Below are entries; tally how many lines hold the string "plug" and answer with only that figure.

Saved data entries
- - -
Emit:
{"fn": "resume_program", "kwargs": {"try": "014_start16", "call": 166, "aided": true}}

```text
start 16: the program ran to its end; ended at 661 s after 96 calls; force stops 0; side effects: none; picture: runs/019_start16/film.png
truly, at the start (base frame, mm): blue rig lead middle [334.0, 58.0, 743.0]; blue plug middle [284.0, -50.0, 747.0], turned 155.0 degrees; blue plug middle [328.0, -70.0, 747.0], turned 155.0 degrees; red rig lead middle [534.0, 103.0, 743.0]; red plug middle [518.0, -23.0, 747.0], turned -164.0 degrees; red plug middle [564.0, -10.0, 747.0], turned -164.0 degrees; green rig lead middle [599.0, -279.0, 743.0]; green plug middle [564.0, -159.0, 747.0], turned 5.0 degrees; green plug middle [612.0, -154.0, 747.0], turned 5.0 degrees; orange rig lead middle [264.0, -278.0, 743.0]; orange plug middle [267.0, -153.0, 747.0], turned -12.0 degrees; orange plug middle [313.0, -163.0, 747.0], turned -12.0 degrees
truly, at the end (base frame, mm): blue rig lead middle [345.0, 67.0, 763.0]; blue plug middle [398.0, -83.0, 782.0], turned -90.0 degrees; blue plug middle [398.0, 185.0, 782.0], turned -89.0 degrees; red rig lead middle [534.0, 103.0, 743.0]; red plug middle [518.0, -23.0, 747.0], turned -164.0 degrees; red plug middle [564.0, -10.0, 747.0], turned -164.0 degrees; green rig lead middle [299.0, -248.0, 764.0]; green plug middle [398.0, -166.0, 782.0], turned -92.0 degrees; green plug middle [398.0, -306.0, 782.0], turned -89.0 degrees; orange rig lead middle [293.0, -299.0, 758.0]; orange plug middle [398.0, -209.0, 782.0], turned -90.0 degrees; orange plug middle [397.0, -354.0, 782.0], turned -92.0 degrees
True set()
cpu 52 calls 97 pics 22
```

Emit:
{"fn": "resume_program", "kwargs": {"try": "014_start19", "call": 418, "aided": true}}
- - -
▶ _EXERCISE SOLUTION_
2